Wednesday 29 February 2012

A Bump in the Road

I've been searching for a quote to start this entry. Lots of them came to mind focusing on things like dealing with the unexpected, courage under duress, all that kind of jazz. Ultimately though, it comes down to something simpler, this from Aesop:

Slow and steady wins the race

That is what I have to bear in mind over the coming weeks.
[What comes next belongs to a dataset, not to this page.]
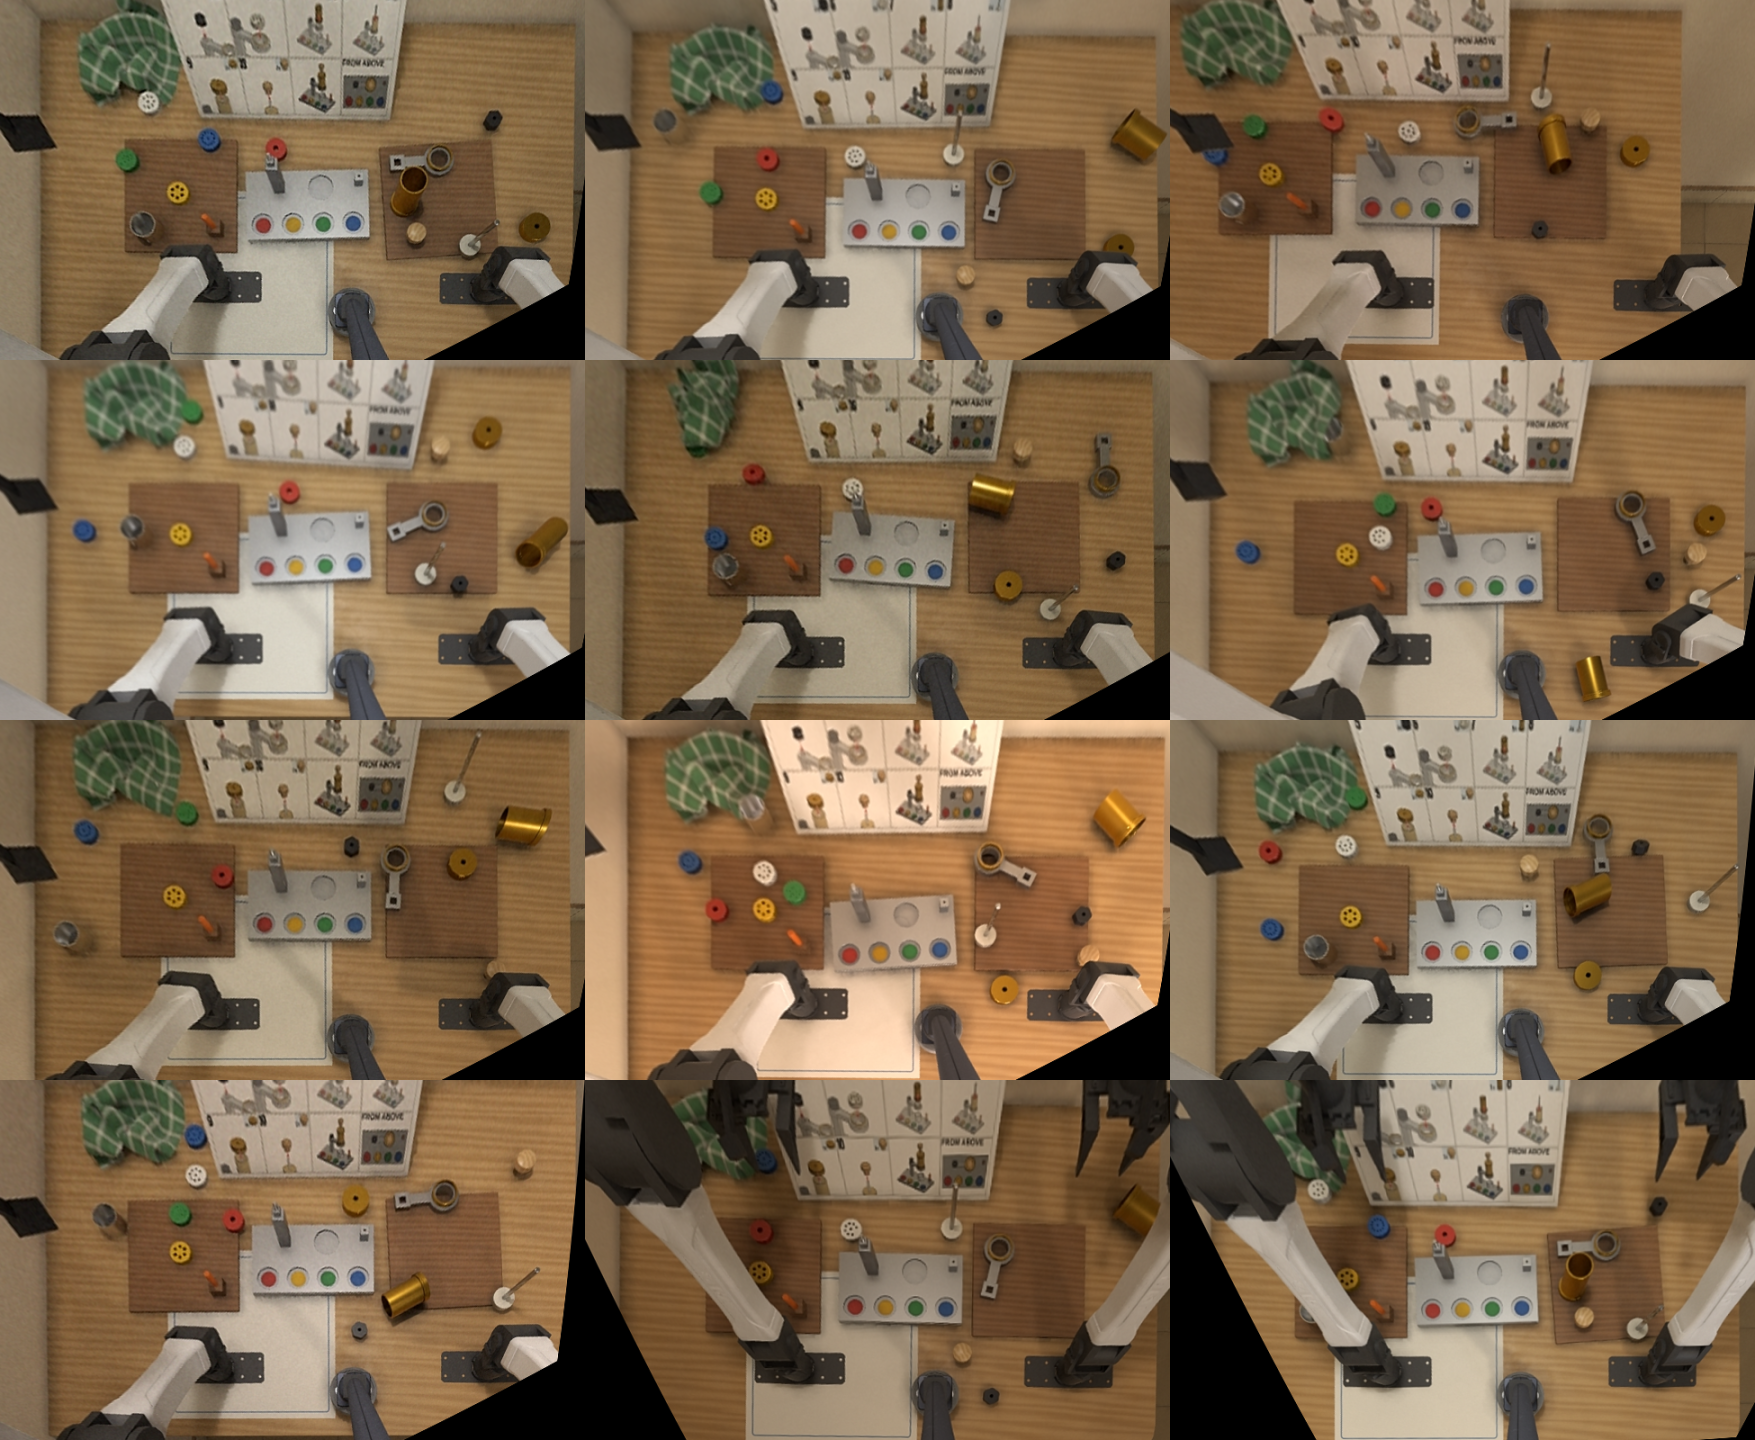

Regular readers will know what my plans were for this year and what events I was training for. It has all been thrown into disarray by a serious bout of illness. I am now (finally!) back resting at home but I will have a long road back to regain my previous levels of fitness. I am not allowed to train at all for at least another two weeks and truthfully, I am okay with that. I have constant fatigue and I know that right now, I'm not capable of any kind of exertion. Getting dressed would be a big ask, actually moving at speed an impossibility! The only tasks I have assigned myself for the immediate future are a) getting as much rest as I can and b) putting back on the weight I've lost while ill. I'm down to 49kg and at 5ft 7, that is not a good look. I need to recharge and rebuild. I'm making no decisions yet about the events I've entered. I'll need to just wait and see how I progress.

I am not very good at being patient with myself but I am lucky enough to have plenty of friends who have no problem telling me when I'm being ridiculous and trying to get ahead of myself. For once in my life, I should probably just sit my ass down and take the telling (and let them make the most of it because it will all come to an abrupt end as soon as I'm better!)

I want to say thank you for the support that I've received. I am not a good patient and truthfully, this whole experience has shaken me quite badly. It's not that I'm exactly embarassed about what's happened but it doesn't sit very comfortably with me. Being weak and having to lean on other people is hard and my instinct is just to keep my head down and hide away so I don't have to deal with it. So thank you to those who were unwilling to put up with my avoidant BS and continued to reach out and support me. It means a lot and I appreciate it very much indeed. But you do know that you will be repaid by my hectoring you into doing horrible challenges as soon as I'm better, right?